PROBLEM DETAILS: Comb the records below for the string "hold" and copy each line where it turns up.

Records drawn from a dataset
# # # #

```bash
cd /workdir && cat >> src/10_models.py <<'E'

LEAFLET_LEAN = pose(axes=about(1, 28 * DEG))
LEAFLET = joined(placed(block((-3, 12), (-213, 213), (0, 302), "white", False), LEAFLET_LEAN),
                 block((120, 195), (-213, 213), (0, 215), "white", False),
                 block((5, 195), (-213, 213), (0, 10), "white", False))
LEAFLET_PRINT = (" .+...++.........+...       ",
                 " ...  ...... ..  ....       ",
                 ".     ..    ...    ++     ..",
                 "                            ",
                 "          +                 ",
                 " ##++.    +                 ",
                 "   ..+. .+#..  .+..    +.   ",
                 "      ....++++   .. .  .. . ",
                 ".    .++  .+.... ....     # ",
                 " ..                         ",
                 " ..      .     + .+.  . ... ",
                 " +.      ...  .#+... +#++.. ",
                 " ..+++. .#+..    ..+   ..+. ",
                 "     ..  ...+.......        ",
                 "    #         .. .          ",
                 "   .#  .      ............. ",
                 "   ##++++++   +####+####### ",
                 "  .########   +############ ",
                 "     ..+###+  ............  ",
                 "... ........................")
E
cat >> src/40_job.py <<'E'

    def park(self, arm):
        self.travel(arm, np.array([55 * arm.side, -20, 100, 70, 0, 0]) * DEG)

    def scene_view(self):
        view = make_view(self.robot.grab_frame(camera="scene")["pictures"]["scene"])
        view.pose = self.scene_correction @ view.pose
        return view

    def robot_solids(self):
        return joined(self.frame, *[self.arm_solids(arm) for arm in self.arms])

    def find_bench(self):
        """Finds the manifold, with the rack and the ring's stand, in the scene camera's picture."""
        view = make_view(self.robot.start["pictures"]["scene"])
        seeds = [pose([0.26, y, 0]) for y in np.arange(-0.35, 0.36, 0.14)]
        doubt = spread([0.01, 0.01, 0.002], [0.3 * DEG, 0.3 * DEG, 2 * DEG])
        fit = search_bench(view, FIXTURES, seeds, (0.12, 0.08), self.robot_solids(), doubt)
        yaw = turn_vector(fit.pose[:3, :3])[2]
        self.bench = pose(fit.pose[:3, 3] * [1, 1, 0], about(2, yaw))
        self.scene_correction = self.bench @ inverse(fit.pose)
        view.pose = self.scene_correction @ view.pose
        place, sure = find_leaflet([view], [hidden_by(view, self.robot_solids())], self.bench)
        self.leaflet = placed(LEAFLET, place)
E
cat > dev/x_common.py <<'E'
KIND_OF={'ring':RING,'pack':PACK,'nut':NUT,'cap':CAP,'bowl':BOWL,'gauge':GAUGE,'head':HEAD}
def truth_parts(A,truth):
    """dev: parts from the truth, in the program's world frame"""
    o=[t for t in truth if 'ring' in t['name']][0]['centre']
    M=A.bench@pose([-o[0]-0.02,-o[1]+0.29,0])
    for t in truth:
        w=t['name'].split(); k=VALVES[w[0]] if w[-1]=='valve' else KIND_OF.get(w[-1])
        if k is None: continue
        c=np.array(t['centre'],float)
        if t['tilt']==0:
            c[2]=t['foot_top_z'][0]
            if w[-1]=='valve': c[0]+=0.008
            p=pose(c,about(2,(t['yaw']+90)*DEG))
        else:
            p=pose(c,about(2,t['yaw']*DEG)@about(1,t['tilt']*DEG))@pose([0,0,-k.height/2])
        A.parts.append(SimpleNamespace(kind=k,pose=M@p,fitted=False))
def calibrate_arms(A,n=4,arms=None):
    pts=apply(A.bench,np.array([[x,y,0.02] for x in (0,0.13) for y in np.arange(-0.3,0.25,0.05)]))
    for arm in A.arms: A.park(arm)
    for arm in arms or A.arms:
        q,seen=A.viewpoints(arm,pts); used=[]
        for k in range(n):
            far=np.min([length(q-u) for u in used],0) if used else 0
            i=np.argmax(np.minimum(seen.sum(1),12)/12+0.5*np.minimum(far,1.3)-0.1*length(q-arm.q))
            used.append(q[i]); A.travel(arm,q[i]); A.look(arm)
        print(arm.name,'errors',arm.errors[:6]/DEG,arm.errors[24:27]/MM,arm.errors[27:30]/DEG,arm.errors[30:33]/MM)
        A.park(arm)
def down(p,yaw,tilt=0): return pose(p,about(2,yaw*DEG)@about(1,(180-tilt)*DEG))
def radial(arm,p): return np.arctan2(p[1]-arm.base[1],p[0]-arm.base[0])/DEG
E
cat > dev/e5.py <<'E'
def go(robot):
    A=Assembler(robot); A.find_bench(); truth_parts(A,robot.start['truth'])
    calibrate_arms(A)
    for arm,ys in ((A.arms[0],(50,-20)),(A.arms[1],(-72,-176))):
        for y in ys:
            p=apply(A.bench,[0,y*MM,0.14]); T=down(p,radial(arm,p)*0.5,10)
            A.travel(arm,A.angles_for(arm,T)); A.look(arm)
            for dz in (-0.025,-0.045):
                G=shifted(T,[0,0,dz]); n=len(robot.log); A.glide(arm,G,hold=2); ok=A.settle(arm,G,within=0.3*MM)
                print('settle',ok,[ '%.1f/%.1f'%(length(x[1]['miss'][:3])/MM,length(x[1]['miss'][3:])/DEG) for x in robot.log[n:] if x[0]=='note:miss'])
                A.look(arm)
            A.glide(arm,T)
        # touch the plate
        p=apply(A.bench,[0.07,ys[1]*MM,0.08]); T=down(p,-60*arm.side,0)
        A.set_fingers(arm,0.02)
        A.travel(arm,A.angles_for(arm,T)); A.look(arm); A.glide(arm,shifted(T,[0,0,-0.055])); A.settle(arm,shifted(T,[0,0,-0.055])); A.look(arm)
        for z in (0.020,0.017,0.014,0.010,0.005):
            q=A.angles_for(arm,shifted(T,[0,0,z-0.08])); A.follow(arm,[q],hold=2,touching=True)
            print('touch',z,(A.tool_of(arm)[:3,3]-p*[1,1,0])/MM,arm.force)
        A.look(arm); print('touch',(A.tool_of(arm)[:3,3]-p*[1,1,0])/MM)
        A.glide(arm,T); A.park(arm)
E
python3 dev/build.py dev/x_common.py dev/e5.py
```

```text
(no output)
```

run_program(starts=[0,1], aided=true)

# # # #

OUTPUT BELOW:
                G=shifted(T,[0,0,dz]); n=len(robot.log); A.glide(arm,G,hold=2); ok=A.settle(arm,G,within=0.3*MM)
            q=A.angles_for(arm,shifted(T,[0,0,z-0.08])); A.follow(arm,[q],hold=2,touching=True)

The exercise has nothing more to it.